I did and I sighed. “Lorena knew her killer and she wasn’t afraid of him or her.”
“Enough to trust that person to enter her home,” Maddox agreed. “I found a single fingerprint on the doorframe but no hits when I ran it. This is my theory. Lorena knew her killer. He or she came to her house. Lorena let that person in, agreeing to talk. She had no reason at that stage to fear for her life. They go to the kitchen to get coffee or something and an argument gets heated. The suspect grabs the knife as the nearest weapon and stabs her, then flees.”
“Maybe she opened the door, saw the killer and couldn’t get the door shut. She could have run into the kitchen. There’s another exit there,” I suggested.
“Maybe. I thought of that, but a few things bother me about that scenario. First of all, her neighbors and friends say she’s security conscious, and she’s a woman alone in the house. She always keeps her doors locked. There’s a peephole. She looks through the peephole and sees someone she doesn’t trust, she doesn’t open the door, right?”
“Right,” I agreed. “She thought someone had been in her house recently so she was careful. Really careful.”
“So, I check the front door frame and the lock, and there’s no sign of it being forced. No scuffmarks on the door jamb to suggest someone prevented it closing, say with a foot. Lorena was confident and trusting enough to open the door, though maybe she was too confident. Plus, there’s no sign of struggle, not on her person or in the house.”
“Could it have been a service person? A delivery?”

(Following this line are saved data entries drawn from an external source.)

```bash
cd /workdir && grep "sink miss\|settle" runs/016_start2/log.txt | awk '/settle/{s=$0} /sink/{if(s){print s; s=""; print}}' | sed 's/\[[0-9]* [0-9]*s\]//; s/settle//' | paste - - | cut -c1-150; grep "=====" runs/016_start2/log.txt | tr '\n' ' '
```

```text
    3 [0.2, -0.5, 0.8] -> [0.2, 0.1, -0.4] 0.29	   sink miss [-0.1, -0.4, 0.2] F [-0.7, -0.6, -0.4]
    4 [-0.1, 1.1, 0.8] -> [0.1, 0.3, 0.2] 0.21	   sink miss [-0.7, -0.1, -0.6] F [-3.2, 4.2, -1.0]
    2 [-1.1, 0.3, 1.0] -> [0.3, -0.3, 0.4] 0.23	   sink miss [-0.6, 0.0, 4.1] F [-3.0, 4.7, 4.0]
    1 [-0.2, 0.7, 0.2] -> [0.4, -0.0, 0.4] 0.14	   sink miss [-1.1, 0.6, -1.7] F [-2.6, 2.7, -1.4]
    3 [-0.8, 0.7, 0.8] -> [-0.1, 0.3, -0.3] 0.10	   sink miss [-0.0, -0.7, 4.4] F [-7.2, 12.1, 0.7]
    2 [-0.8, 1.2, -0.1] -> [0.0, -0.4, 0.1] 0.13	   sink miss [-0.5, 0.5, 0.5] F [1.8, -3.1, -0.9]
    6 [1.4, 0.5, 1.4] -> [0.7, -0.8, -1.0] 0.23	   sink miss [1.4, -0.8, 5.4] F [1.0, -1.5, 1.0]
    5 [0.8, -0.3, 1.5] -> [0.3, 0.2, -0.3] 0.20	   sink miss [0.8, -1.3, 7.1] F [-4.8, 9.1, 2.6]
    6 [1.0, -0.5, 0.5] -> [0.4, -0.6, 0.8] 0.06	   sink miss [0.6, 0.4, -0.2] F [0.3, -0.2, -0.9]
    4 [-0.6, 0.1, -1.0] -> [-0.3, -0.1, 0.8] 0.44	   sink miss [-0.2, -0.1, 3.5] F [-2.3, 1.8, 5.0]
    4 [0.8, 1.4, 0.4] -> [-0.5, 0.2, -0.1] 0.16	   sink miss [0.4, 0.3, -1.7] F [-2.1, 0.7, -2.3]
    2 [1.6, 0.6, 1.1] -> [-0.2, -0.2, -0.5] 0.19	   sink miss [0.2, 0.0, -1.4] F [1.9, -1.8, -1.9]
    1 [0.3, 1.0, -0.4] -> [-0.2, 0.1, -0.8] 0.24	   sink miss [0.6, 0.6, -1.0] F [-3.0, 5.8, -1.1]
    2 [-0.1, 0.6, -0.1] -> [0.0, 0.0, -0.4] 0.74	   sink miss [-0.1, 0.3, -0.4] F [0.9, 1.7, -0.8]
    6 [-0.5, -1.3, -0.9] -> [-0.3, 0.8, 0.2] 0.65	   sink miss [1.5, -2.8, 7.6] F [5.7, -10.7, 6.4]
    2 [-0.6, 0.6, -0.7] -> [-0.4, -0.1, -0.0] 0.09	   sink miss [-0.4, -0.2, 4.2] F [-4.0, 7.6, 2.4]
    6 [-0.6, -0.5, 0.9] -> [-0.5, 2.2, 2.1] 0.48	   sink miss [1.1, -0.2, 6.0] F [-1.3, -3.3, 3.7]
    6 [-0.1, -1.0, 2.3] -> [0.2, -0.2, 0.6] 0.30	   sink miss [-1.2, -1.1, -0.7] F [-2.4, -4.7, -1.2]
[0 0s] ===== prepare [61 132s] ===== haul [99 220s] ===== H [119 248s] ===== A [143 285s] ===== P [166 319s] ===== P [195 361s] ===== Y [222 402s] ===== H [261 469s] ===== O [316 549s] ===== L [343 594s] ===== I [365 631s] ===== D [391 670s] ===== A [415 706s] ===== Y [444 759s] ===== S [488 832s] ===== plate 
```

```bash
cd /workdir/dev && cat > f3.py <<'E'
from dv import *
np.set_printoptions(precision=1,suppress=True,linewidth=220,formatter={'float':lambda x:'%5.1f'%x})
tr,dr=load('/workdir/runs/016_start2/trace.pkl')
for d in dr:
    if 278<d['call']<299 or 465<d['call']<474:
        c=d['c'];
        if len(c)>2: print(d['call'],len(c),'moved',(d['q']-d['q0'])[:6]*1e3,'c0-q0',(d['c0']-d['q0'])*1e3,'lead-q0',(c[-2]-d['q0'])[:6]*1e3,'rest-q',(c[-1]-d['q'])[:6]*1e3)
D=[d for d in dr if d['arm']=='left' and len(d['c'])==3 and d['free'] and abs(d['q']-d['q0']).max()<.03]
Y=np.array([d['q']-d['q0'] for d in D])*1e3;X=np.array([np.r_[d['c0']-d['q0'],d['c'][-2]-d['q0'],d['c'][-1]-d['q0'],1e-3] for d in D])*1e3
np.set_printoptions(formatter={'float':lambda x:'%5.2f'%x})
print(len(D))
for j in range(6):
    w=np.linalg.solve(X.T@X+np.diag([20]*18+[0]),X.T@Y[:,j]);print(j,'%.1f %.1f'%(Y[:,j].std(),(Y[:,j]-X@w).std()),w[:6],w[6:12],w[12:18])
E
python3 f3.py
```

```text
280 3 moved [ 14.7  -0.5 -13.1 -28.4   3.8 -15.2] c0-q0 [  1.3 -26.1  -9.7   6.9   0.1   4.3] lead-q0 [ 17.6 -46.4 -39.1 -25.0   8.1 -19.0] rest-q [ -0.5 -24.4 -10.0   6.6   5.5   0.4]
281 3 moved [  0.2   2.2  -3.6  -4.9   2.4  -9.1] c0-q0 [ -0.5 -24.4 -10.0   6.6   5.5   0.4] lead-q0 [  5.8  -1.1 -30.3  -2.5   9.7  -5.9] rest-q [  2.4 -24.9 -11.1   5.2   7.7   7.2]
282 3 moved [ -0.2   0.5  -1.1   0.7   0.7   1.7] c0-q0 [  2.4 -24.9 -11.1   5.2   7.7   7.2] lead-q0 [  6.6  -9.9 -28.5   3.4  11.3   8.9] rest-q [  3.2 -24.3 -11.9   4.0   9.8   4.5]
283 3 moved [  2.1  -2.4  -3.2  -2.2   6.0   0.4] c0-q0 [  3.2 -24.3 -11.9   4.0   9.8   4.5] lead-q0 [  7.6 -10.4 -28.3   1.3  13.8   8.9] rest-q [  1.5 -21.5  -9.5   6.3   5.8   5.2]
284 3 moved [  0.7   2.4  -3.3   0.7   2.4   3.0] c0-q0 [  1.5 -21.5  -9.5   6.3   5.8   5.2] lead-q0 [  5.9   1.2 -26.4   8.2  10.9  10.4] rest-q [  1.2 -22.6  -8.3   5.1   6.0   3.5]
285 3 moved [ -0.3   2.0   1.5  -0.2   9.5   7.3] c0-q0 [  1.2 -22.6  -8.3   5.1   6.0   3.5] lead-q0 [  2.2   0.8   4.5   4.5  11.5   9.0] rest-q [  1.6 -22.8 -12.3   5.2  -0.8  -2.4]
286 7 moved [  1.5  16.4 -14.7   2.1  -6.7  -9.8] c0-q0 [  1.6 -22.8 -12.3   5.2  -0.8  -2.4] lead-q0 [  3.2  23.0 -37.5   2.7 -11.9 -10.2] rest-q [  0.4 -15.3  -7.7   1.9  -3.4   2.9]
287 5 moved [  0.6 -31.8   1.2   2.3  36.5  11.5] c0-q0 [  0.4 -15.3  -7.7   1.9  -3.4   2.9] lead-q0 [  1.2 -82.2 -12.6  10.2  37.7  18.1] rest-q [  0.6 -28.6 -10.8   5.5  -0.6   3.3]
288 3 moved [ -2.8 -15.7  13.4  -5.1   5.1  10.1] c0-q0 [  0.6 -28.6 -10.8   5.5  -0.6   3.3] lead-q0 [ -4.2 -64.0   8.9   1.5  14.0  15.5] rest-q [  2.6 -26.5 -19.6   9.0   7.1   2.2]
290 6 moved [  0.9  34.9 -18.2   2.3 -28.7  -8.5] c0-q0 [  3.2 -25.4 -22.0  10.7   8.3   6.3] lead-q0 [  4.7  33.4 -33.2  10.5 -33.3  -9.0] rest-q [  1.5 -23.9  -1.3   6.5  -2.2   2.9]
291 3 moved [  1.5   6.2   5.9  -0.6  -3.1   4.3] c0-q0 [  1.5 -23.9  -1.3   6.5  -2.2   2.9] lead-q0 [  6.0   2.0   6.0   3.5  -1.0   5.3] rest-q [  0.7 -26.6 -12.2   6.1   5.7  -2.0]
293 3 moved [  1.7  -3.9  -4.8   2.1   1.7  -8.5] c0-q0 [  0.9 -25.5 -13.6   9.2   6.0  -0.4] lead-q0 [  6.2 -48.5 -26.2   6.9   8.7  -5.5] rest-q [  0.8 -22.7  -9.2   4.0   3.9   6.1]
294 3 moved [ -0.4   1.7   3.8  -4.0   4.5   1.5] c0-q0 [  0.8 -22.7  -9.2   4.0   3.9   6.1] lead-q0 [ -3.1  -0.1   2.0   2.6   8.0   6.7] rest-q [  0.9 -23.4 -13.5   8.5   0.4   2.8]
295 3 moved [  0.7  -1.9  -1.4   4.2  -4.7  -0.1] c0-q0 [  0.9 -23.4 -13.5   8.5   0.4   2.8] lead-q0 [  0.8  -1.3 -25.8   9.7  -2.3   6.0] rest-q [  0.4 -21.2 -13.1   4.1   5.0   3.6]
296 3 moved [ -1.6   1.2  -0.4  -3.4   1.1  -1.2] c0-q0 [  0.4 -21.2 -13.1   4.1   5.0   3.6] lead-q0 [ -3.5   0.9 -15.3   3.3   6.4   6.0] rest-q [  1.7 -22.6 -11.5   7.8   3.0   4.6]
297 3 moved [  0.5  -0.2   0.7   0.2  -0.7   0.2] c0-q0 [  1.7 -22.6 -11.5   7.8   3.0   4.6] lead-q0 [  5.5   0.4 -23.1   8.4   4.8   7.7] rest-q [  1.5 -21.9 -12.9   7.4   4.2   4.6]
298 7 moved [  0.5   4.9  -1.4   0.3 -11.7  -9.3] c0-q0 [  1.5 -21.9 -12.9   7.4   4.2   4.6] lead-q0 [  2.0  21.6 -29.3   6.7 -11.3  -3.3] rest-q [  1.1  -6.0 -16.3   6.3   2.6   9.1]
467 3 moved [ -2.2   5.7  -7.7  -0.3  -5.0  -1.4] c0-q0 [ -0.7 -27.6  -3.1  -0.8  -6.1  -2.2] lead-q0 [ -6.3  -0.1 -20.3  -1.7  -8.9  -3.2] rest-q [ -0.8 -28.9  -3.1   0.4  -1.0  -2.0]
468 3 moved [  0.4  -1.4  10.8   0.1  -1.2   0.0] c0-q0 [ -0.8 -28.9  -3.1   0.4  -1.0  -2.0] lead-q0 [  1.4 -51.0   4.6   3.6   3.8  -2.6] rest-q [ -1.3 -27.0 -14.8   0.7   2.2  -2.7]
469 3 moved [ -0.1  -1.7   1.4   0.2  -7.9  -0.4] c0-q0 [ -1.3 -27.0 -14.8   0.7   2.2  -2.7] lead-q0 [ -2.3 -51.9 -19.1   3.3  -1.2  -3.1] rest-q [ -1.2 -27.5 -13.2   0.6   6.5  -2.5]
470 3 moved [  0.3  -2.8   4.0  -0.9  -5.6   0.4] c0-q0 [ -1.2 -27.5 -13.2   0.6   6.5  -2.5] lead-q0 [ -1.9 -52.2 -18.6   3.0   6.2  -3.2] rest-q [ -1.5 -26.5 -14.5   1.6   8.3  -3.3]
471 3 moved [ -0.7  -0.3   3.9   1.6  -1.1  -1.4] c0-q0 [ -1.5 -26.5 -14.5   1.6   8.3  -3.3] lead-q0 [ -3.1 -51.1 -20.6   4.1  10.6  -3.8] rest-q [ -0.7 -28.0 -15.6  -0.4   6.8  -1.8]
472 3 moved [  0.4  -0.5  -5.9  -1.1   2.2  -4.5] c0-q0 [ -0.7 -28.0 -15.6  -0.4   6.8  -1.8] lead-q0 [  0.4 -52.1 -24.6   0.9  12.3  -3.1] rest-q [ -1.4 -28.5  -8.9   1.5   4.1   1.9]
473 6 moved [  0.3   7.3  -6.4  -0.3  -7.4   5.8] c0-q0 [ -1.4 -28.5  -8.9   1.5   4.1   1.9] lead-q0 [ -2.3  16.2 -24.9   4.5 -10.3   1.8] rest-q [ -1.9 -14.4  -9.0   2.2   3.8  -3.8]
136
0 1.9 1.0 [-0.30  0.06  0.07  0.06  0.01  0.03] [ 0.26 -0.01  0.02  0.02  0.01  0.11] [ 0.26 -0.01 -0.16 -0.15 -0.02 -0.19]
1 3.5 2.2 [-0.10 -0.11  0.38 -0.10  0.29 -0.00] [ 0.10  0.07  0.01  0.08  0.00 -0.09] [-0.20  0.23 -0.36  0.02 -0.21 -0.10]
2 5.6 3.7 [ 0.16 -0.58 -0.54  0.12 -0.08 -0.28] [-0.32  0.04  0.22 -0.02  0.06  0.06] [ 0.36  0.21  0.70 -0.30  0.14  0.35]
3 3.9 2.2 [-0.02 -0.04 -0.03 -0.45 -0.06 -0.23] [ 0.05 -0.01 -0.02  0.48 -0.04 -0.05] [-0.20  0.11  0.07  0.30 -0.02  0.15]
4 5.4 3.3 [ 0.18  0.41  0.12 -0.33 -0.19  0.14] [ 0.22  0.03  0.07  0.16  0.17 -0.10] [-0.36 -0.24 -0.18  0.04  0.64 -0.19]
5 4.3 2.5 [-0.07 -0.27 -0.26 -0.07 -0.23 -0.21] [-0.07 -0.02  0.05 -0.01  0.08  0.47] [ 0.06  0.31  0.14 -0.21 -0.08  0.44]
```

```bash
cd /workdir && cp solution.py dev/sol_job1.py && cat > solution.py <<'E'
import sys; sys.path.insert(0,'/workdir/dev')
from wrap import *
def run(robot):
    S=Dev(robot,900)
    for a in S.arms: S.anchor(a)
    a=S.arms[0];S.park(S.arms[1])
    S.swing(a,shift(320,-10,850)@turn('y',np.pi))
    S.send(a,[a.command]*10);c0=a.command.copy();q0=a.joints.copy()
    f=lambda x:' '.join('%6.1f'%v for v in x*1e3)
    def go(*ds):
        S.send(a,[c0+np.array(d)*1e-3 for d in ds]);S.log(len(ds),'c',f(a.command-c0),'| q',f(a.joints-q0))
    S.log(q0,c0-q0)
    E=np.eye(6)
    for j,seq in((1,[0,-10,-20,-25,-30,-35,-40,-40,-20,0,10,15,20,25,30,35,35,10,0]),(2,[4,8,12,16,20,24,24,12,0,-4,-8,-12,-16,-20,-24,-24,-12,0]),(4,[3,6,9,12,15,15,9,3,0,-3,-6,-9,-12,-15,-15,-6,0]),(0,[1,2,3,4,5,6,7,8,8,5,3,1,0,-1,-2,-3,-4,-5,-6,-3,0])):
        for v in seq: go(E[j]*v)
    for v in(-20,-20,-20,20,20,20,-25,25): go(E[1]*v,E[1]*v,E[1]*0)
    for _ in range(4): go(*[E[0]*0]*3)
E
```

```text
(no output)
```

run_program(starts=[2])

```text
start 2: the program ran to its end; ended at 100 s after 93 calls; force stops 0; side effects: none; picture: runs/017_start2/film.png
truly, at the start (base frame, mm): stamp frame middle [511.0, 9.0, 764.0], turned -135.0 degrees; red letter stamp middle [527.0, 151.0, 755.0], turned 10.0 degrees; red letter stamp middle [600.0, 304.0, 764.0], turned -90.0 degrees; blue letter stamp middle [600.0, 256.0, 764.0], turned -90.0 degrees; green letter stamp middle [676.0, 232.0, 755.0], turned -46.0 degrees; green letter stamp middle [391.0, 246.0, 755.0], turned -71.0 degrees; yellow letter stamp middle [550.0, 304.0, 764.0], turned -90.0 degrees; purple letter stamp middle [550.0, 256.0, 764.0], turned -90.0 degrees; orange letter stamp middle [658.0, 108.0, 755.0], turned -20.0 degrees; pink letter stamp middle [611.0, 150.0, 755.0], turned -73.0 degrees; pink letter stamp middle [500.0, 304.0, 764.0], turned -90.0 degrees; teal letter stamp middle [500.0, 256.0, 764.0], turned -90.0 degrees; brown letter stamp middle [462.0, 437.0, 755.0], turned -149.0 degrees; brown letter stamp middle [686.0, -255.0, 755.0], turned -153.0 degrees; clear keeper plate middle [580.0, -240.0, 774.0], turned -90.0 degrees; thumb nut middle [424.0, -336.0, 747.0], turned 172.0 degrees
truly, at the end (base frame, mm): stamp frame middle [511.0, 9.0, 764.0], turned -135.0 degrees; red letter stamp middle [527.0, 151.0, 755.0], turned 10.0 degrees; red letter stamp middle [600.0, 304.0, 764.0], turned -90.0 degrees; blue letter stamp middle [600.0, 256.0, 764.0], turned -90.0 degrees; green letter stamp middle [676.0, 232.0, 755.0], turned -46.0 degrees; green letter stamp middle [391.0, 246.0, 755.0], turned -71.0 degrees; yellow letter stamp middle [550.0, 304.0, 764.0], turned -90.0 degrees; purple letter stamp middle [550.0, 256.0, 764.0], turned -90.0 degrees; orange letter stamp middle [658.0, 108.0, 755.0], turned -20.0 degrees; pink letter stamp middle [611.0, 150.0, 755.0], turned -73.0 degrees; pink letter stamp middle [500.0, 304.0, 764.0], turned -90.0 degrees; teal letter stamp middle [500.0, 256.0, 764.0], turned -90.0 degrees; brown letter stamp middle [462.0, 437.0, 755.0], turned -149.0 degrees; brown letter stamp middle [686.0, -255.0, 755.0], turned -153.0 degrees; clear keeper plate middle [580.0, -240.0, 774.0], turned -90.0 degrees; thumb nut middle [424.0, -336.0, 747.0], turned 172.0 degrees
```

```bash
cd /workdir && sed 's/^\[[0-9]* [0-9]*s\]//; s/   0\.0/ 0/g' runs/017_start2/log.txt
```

“I checked into that too. There were no deliveries scheduled for her house that day and no services due. That doesn’t mean there wasn’t someone posing as a delivery person, or maybe she couldn't see the person clearly, so that’s still a question mark. This leads me back to the most obvious scenario…”
“Lorena knew her killer and allowed him or her into her home.” I paused, remembering something Maddox said. “What about the mark on her forehead?”
“You got it. Now I just have to work out who that person is. As for that mark, it’s got me stumped. It’s small and looks like two triangles. I have photos, but it’s not clear. So far, that mark is my top lead, which gives me very little to work from. Your turn. Tell me what you know about Lorena.”
“Not much more than I told you already. She was worried about something and wanted to talk to me and that’s why I was at her house that morning.”
“Were you close enough as friends for her to confide in you about personal things?”
“No,” I decided. We never talked about anything in depth. We stuck to the usual mundane topics with an added dash of running, something Lorena was good at and I wanted to improve. “No. We were only just getting to know each other and really only talked about running and mundane conversations. ‘How are you?’, running, her daughter, that sort of thing.”
“Do you think she approached you because of your professional capacity?”
“It looks that way. She knew I’m a PI and she approached me after Jim Schwarz and Karen Doyle died. She knew both of them.”